(Jamaica Observer) If you’re an investor on the stock market, chances are that you’ve witnessed increased volatility in the price of your stock over the past two years. That’s a result of economic factors, like interest rate hikes, inflation, and higher oil prices, which tend to have a significant impact on stock market performance.
Even on the international scene, the NASDAQ Composite Index — a global electronic marketplace for buying and selling securities — is already down 12.10 per cent since the start of the year compared to the same period in 2021 after struggling to stay in positive territory since the start of the novel coronavirus pandemic.
The Dow Jones Index — a price-weighted measurement of 30 prominent companies listed on stock exchanges in the United States — is also down for the same period at 6.73 per cent. Since the start of the year the main Jamaica Stock Exchange (JSE) Index is down 2.21 per cent.
Corporate manager for group client portfolios and investment strategies at JMMB, Daniel Thompson, told the Jamaica Observer that this is normal behaviour during time of economic, political, or even social turmoil – the equivalent of what investors would call a crisis.
“In times of crisis or uncertainty you generally see a fall-off in asset prices. As uncertainty prevails investors tend to move their money to safer assets, so it’s basically a de-risking of your portfolio until you have a clearer idea of what is happening,” said Thompson.
He explained that safer assets include “treasury bills, short-term assets, and in some more developed markets you’re looking at commodities or housing for low-risk investors”.
But he cautioned investors against panic, noting that “no market goes up or down forever, that’s the truth, that’s the nature of how markets operate”.
With that said, he advised that there are certain strategies investors should apply to ensure they are protected in the event of catastrophe.

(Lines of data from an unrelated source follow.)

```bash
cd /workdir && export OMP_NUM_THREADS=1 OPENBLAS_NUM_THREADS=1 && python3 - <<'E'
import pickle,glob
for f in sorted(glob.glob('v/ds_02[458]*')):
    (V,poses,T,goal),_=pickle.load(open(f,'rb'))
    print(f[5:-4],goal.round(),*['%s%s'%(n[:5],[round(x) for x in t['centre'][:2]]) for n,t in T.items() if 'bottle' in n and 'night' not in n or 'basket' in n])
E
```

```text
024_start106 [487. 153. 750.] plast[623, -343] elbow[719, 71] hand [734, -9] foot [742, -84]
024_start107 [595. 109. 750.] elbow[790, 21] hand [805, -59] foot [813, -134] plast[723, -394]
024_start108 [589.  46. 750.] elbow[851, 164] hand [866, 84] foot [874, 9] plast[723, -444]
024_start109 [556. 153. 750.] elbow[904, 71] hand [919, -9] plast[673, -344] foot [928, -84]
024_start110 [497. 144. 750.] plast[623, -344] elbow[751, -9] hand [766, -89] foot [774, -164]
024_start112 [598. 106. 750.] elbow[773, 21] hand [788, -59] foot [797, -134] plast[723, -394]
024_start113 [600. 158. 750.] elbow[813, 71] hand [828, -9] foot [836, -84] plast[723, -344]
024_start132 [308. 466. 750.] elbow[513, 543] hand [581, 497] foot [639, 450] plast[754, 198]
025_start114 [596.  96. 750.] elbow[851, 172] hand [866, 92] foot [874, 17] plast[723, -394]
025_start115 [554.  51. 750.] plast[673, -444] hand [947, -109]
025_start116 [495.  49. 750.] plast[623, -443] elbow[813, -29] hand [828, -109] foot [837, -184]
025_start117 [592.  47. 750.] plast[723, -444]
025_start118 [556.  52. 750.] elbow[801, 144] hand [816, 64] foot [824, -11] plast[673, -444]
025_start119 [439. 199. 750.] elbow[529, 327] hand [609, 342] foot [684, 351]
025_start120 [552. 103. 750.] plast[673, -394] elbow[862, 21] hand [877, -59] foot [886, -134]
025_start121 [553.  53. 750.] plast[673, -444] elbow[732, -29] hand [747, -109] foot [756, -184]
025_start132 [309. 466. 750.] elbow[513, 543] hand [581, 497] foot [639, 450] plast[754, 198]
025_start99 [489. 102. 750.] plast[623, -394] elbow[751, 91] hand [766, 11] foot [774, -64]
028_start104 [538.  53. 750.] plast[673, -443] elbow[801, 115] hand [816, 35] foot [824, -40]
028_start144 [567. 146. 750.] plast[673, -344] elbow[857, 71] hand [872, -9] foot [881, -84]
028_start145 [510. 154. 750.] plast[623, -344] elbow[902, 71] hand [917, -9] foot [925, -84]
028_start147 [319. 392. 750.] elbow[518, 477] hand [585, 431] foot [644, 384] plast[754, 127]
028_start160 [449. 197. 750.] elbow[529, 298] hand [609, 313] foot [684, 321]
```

“In any time you’re supposed to always take a diversified approach to investing, there’s a place for every asset class in most portfolios. How much of the asset in relation to the portfolio make-up is a function of what your overall investment objectives are. In a time like this you really need to go back to the core reason as to why you’re investing and ask what [your] investment goals are,” Thompson stated.
But he noted that risky assets isn’t necessarily a bad thing. He stressed that it all depends on the investor’s risk appetite and investment objectives.
“That is not to say that there is not a place for risky assets; you just have to ensure that it fits your overall investment objective.”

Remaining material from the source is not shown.